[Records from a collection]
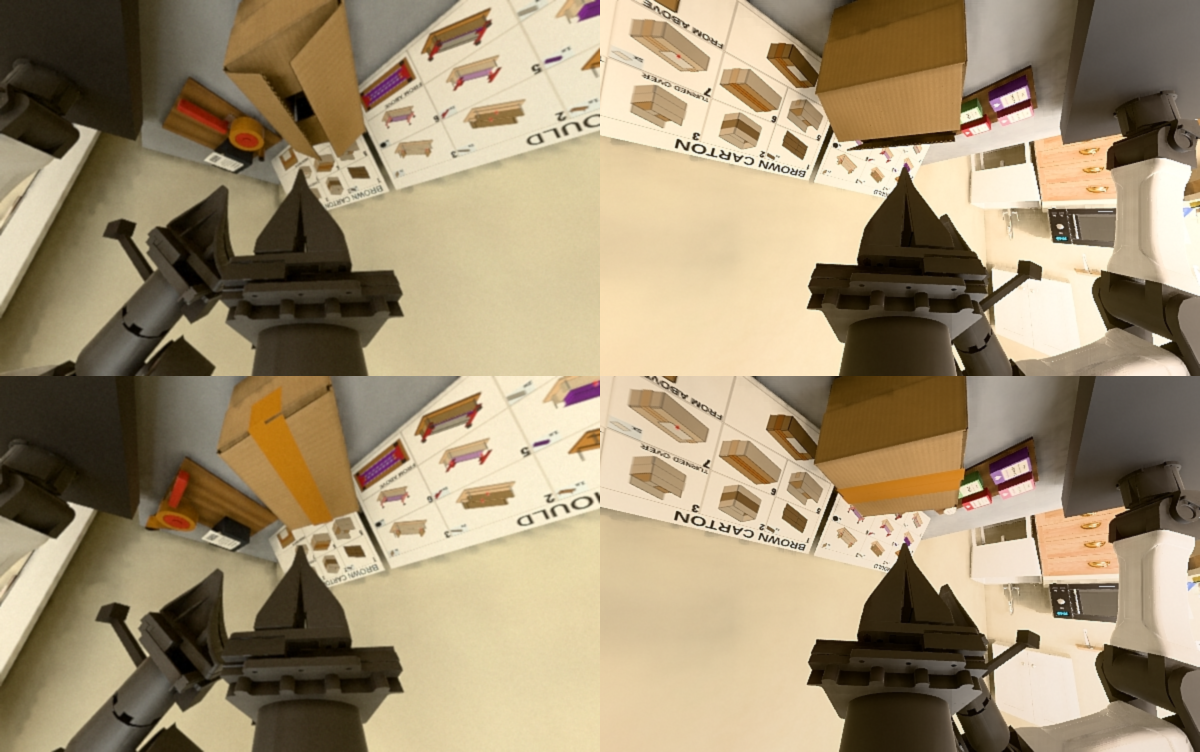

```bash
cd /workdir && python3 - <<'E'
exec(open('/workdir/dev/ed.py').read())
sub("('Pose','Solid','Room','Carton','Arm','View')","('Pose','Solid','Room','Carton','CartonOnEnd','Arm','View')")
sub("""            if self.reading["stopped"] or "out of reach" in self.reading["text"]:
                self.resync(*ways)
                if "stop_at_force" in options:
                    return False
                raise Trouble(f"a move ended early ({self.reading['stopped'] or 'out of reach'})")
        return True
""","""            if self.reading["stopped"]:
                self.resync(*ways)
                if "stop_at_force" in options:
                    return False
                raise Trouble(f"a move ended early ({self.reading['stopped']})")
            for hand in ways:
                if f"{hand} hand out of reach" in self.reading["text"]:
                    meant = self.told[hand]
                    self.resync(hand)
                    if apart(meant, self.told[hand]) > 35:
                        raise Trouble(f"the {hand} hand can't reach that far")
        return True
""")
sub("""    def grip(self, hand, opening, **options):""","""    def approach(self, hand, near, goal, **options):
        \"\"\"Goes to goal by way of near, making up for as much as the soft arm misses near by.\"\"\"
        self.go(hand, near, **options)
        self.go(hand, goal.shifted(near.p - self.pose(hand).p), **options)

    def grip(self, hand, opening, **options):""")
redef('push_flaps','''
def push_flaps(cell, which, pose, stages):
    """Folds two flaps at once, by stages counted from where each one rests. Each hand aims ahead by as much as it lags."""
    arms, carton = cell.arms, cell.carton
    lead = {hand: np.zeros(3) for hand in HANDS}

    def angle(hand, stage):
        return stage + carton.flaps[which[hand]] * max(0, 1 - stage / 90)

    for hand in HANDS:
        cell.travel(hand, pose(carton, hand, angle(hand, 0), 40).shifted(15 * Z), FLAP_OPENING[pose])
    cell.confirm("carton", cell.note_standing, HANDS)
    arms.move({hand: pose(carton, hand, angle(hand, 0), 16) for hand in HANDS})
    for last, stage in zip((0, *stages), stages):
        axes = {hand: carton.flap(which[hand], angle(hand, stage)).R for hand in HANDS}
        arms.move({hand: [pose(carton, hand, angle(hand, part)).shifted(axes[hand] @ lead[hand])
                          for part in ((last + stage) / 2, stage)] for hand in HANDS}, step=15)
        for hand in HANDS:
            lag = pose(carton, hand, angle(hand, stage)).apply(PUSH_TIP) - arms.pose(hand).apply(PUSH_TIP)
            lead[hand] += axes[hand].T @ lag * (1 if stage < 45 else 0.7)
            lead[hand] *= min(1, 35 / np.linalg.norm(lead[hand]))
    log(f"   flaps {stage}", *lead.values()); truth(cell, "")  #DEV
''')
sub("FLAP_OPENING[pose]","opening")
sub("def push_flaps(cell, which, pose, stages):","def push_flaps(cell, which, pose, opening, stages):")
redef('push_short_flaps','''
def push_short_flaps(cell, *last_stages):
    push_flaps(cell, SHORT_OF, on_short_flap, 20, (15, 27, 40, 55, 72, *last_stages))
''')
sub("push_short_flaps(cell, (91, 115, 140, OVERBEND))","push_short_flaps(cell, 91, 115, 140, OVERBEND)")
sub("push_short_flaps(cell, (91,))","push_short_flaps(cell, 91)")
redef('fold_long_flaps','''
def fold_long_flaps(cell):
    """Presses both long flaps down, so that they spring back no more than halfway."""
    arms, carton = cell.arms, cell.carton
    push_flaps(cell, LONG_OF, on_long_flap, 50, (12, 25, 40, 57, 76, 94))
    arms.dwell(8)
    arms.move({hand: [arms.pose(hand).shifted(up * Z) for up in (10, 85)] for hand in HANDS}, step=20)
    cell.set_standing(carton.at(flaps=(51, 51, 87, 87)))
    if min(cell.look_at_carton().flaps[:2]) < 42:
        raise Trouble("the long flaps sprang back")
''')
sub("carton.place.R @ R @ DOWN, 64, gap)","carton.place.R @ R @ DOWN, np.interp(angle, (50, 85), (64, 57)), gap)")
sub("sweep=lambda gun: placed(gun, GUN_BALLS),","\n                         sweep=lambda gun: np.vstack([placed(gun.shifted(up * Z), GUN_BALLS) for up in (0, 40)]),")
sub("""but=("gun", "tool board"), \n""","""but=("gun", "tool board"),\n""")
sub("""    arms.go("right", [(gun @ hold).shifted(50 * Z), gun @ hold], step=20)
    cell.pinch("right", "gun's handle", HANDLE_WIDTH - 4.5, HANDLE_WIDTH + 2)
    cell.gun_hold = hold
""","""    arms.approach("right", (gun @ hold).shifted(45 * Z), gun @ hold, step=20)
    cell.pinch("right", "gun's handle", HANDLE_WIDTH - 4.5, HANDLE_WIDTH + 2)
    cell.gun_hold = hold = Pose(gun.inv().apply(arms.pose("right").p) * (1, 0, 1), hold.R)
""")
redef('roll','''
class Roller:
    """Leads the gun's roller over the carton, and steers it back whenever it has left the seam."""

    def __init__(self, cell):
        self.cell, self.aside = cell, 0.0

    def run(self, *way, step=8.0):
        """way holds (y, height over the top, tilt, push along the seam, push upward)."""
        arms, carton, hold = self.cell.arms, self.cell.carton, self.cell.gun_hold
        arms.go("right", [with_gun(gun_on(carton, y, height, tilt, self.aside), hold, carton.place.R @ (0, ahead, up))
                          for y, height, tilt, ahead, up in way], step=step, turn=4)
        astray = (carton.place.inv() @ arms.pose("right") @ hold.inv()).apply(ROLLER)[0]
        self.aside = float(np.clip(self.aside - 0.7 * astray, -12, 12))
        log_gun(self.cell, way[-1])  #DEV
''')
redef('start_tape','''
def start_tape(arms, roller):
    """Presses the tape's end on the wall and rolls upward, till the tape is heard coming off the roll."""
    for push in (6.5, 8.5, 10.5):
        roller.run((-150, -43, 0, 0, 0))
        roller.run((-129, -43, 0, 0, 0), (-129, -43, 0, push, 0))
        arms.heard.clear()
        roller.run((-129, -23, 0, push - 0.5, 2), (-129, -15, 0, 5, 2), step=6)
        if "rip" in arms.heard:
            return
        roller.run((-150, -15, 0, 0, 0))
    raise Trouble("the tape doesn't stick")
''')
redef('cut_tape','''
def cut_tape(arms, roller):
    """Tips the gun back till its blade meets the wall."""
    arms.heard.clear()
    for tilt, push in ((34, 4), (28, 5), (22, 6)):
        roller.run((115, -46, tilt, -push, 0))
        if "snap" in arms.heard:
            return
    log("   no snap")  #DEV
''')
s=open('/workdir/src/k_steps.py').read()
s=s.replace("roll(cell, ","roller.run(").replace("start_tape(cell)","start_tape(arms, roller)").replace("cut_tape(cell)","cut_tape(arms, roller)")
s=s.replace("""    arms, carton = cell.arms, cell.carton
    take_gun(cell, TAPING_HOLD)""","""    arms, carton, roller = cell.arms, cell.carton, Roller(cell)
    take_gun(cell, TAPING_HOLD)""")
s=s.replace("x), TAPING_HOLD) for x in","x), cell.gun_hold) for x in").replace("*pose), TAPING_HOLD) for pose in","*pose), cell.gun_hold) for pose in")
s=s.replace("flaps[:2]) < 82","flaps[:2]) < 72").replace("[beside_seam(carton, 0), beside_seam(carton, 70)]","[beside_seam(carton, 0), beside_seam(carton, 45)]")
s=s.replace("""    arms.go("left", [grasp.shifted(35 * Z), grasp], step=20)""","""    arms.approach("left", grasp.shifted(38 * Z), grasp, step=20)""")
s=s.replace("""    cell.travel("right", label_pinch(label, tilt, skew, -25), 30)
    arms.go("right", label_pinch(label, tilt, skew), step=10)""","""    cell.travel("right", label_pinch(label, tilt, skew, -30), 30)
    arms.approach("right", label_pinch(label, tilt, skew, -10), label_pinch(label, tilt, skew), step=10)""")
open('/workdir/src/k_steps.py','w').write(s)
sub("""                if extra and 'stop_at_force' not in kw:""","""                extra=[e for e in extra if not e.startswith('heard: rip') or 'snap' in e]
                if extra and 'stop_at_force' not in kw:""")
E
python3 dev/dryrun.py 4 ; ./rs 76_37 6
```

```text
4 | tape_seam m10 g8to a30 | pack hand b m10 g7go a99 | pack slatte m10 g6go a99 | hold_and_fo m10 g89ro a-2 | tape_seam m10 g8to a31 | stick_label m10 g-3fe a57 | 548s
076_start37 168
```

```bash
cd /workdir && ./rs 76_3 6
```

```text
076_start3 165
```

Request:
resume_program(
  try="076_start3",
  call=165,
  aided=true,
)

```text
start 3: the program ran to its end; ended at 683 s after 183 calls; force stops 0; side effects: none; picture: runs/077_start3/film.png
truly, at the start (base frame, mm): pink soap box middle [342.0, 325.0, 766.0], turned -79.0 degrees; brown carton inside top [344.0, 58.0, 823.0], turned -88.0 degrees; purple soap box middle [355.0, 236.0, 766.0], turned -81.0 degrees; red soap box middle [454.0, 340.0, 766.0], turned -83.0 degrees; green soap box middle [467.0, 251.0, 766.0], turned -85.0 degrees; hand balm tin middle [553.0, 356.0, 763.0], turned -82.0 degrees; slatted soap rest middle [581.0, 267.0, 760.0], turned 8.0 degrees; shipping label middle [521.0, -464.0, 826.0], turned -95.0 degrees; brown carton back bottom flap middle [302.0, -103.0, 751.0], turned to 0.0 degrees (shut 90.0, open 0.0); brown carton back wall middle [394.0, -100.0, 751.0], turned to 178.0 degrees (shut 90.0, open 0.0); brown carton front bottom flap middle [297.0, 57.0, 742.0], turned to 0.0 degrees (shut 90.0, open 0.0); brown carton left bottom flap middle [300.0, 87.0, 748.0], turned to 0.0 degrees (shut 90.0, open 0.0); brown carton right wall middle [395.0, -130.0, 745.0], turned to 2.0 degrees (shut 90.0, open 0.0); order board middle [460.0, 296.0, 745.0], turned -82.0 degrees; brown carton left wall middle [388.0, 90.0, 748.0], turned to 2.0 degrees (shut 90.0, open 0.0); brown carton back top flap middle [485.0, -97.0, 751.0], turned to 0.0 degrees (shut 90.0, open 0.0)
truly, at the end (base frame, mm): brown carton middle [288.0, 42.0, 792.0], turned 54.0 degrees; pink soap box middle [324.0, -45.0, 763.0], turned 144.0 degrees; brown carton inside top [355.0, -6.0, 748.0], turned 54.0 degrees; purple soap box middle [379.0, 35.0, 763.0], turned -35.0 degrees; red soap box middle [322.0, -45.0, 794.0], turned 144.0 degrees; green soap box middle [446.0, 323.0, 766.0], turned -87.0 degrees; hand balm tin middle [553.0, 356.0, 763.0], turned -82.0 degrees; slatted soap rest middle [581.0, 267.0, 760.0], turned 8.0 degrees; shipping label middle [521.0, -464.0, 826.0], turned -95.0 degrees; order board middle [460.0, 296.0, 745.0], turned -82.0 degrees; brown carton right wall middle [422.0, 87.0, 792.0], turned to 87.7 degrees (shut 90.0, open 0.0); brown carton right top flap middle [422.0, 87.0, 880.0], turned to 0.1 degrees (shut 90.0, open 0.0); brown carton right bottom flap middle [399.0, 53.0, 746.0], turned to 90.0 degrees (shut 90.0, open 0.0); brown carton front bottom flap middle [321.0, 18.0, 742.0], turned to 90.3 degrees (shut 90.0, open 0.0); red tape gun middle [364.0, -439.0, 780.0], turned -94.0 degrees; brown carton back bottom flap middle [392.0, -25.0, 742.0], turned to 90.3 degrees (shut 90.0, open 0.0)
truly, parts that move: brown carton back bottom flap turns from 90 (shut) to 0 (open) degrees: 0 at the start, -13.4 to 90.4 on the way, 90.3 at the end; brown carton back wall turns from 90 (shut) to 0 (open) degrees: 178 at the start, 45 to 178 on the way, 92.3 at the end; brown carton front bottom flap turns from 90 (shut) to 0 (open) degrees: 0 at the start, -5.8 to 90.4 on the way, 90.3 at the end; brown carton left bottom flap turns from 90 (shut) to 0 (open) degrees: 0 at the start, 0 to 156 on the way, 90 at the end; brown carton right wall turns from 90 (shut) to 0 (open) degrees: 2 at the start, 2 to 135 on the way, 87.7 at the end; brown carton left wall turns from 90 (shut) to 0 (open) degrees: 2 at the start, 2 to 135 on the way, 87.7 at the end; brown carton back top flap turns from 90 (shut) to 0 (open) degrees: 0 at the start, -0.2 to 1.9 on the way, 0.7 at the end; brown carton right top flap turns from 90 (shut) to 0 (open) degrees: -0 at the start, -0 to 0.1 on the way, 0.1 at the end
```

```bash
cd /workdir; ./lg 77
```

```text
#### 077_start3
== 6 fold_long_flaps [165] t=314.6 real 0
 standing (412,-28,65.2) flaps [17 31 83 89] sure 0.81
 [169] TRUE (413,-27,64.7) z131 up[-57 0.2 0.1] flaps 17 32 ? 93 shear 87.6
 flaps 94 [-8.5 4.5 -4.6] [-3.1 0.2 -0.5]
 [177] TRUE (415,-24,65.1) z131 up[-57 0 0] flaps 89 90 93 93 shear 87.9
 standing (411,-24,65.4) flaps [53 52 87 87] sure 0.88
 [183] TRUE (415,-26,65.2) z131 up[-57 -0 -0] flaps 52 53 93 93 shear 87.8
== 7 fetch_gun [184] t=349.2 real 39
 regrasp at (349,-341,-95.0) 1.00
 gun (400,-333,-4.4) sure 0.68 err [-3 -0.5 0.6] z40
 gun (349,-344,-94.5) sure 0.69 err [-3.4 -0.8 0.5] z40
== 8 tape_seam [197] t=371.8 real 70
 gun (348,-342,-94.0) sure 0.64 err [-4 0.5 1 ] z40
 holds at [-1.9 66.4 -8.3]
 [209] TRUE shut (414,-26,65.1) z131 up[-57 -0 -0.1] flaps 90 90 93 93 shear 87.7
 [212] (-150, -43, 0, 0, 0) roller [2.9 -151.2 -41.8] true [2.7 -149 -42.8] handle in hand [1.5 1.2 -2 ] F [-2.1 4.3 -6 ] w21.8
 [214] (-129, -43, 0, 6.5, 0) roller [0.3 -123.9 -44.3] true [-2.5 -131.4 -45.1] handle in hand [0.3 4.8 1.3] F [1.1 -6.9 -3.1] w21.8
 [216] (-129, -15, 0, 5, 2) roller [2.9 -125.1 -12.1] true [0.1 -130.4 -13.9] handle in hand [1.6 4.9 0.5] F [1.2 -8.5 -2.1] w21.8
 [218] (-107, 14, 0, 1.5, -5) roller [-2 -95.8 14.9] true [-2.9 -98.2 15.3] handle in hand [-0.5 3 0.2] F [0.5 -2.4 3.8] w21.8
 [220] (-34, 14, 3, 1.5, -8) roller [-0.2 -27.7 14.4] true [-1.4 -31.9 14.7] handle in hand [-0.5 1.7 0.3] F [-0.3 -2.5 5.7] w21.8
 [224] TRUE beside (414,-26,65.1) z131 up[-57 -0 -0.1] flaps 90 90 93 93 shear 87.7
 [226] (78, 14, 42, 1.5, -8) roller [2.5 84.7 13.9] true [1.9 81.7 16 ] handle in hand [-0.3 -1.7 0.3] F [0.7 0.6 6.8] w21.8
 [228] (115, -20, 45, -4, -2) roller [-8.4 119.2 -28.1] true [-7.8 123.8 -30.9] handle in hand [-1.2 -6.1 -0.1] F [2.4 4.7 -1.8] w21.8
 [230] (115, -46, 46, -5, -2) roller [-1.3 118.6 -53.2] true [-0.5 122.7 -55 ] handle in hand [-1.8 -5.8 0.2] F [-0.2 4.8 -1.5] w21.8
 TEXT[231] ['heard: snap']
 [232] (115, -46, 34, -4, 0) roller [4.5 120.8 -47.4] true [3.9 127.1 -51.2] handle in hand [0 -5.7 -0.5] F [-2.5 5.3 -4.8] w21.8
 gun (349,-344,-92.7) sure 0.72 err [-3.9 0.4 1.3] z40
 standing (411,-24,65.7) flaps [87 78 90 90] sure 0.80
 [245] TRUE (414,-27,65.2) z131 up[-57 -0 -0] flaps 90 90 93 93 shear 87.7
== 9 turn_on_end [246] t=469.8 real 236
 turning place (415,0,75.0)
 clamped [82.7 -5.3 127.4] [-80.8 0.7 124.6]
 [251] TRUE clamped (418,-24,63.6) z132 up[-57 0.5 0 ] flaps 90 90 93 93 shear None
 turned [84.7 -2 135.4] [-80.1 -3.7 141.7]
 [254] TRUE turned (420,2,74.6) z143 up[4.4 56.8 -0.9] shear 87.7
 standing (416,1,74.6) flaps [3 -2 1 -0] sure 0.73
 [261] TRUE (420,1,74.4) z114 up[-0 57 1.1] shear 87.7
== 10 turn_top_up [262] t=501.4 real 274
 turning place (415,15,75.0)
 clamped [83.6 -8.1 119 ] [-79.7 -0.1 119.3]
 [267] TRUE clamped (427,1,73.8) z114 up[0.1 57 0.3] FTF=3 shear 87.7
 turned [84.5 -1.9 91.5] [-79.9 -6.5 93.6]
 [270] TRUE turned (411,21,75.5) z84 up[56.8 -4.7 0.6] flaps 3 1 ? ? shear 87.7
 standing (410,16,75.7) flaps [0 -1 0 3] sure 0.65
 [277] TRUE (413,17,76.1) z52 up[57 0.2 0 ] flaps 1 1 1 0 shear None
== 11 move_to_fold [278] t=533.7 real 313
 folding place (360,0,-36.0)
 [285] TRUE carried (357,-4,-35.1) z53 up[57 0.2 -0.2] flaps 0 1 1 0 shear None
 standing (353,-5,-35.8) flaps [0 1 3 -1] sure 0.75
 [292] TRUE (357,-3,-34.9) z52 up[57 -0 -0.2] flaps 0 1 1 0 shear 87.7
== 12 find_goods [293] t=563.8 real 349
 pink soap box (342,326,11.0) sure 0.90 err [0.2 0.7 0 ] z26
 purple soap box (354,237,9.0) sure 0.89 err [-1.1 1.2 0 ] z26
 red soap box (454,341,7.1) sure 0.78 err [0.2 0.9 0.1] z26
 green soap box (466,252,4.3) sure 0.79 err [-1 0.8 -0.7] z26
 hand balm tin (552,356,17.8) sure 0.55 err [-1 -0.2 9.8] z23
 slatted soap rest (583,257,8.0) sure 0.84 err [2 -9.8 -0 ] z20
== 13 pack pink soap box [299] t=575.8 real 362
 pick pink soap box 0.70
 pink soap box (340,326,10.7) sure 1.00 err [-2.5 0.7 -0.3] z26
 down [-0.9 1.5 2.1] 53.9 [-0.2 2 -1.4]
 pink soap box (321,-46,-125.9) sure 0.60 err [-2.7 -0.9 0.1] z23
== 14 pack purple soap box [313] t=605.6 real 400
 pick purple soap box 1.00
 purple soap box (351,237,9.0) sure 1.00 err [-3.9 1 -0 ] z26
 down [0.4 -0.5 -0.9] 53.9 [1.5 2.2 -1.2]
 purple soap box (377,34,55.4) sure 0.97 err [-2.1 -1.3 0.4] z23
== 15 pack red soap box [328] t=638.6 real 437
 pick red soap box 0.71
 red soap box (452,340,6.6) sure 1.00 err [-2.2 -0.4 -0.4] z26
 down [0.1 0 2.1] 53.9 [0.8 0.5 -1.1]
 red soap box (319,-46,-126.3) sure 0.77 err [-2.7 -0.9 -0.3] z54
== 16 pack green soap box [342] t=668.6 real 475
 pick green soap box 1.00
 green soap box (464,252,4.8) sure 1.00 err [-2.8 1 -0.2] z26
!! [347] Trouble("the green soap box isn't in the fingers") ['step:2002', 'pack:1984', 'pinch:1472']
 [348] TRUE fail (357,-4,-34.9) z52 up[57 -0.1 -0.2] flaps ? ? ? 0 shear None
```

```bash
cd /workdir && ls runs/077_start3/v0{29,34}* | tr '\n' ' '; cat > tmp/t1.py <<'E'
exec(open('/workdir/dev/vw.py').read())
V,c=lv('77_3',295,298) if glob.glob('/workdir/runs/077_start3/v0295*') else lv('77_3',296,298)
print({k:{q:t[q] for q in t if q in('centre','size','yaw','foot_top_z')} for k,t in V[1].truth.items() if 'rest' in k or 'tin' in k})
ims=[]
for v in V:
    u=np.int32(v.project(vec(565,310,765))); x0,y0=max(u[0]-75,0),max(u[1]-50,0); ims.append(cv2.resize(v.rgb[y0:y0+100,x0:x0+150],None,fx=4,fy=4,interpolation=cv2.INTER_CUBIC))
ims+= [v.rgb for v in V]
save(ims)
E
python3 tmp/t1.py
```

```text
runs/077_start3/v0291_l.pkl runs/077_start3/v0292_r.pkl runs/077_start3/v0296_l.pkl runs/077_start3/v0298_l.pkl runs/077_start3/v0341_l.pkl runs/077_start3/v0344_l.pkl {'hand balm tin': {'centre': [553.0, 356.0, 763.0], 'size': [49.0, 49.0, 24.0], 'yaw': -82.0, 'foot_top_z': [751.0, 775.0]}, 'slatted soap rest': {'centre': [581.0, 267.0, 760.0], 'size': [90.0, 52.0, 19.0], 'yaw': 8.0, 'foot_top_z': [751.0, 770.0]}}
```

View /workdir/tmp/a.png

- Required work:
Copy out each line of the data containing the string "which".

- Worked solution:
def push_flaps(cell, which, pose, stages):
        return stage + carton.flaps[which[hand]] * max(0, 1 - stage / 90)
        axes = {hand: carton.flap(which[hand], angle(hand, stage)).R for hand in HANDS}
sub("def push_flaps(cell, which, pose, stages):","def push_flaps(cell, which, pose, opening, stages):")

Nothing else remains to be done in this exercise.